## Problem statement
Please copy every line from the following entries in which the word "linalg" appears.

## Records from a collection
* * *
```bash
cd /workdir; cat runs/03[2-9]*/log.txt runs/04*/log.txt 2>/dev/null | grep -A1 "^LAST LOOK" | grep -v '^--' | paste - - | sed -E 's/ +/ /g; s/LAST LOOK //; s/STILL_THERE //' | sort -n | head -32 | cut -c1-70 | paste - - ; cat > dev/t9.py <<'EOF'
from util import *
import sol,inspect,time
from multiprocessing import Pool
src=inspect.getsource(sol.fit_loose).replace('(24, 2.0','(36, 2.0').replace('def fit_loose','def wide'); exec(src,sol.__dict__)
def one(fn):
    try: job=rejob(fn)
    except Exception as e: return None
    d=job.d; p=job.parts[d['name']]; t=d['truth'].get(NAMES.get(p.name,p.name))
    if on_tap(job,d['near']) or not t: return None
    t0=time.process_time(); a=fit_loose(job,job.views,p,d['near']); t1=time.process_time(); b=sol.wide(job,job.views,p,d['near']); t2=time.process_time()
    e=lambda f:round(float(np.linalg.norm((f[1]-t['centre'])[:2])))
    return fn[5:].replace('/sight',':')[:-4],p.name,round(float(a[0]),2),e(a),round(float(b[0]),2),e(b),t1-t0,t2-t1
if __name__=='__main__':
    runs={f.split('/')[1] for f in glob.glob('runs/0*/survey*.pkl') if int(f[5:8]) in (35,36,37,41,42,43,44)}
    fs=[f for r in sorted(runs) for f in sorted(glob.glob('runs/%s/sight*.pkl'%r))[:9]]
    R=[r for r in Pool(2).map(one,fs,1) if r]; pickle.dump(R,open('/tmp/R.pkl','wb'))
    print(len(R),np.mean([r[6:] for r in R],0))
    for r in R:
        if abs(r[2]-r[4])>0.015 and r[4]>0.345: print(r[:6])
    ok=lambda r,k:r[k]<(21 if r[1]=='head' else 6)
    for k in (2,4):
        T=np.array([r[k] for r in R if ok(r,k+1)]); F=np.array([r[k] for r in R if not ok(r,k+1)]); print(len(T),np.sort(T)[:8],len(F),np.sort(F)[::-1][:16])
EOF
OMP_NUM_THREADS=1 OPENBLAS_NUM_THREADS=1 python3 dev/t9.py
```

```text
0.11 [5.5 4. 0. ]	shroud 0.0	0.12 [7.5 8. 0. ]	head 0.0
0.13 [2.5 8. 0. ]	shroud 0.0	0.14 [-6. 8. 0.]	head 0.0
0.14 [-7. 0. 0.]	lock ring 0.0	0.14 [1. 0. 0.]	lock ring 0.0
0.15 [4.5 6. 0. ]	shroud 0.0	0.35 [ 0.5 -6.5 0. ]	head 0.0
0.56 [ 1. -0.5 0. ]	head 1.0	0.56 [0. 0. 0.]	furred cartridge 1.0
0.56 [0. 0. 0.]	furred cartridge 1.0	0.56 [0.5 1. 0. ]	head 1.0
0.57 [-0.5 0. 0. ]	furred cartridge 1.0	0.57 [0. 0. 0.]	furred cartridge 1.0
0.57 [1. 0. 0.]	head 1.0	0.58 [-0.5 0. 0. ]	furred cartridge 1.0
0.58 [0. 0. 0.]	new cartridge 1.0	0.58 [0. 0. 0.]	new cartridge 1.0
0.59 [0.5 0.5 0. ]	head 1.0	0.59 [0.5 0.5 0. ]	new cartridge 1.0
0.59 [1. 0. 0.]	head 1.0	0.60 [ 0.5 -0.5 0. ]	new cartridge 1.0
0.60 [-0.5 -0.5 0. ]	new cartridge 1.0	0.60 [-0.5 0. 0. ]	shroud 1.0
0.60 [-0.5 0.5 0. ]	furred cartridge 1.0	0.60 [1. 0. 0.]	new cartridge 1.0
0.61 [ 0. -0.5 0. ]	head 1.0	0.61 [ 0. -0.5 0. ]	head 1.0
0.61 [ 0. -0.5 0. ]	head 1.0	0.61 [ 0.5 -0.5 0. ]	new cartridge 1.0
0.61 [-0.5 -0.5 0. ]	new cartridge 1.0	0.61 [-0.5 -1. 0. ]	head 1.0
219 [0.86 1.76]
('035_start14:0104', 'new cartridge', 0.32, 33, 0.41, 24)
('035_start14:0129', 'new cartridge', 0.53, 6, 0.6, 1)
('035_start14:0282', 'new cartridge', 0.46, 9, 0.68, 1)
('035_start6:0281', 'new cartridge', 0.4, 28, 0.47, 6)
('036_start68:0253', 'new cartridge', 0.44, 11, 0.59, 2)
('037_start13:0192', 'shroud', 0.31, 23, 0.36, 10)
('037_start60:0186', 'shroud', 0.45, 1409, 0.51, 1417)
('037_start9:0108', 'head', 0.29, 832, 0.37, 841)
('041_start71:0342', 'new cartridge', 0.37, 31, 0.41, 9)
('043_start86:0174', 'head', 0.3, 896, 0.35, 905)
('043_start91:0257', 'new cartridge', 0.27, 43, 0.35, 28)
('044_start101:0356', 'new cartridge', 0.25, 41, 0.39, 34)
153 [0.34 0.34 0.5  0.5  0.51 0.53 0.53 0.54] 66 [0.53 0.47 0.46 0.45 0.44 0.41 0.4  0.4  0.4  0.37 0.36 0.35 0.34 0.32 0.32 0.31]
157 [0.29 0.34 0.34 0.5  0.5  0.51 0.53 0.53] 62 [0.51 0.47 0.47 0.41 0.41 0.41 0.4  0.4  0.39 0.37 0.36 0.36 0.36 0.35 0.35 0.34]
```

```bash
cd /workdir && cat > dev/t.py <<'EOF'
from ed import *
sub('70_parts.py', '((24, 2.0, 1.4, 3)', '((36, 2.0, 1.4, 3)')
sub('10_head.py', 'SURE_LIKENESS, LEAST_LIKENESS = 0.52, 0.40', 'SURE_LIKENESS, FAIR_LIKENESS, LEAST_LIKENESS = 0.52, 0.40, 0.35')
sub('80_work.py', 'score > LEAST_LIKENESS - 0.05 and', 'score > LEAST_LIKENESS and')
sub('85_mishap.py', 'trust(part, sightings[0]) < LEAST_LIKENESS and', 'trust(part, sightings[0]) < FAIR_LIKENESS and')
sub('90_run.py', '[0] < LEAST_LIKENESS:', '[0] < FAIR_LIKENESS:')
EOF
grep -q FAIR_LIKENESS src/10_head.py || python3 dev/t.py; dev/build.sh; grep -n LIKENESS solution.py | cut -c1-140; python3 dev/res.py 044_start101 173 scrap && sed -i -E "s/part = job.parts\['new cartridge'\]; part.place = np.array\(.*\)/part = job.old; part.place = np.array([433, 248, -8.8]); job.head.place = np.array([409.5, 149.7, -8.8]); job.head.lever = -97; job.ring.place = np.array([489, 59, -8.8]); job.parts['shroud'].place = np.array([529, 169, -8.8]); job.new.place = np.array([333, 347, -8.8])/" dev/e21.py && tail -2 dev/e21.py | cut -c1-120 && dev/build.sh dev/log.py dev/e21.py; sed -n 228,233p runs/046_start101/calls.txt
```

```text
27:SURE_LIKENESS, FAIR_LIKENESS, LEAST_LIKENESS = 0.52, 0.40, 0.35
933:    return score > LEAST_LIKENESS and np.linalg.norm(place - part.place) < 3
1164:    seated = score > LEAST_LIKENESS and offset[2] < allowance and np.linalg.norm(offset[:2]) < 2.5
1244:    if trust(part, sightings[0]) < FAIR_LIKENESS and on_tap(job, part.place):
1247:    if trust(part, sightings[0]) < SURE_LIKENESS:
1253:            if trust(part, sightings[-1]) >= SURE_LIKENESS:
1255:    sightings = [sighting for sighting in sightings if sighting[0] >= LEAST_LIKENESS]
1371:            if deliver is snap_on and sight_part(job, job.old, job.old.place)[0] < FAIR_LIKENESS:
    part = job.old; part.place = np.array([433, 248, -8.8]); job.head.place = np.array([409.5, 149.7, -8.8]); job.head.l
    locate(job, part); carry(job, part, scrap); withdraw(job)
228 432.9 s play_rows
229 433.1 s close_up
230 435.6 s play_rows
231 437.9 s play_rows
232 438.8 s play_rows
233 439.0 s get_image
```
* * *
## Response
    e=lambda f:round(float(np.linalg.norm((f[1]-t['centre'])[:2])))
933:    return score > LEAST_LIKENESS and np.linalg.norm(place - part.place) < 3
1164:    seated = score > LEAST_LIKENESS and offset[2] < allowance and np.linalg.norm(offset[:2]) < 2.5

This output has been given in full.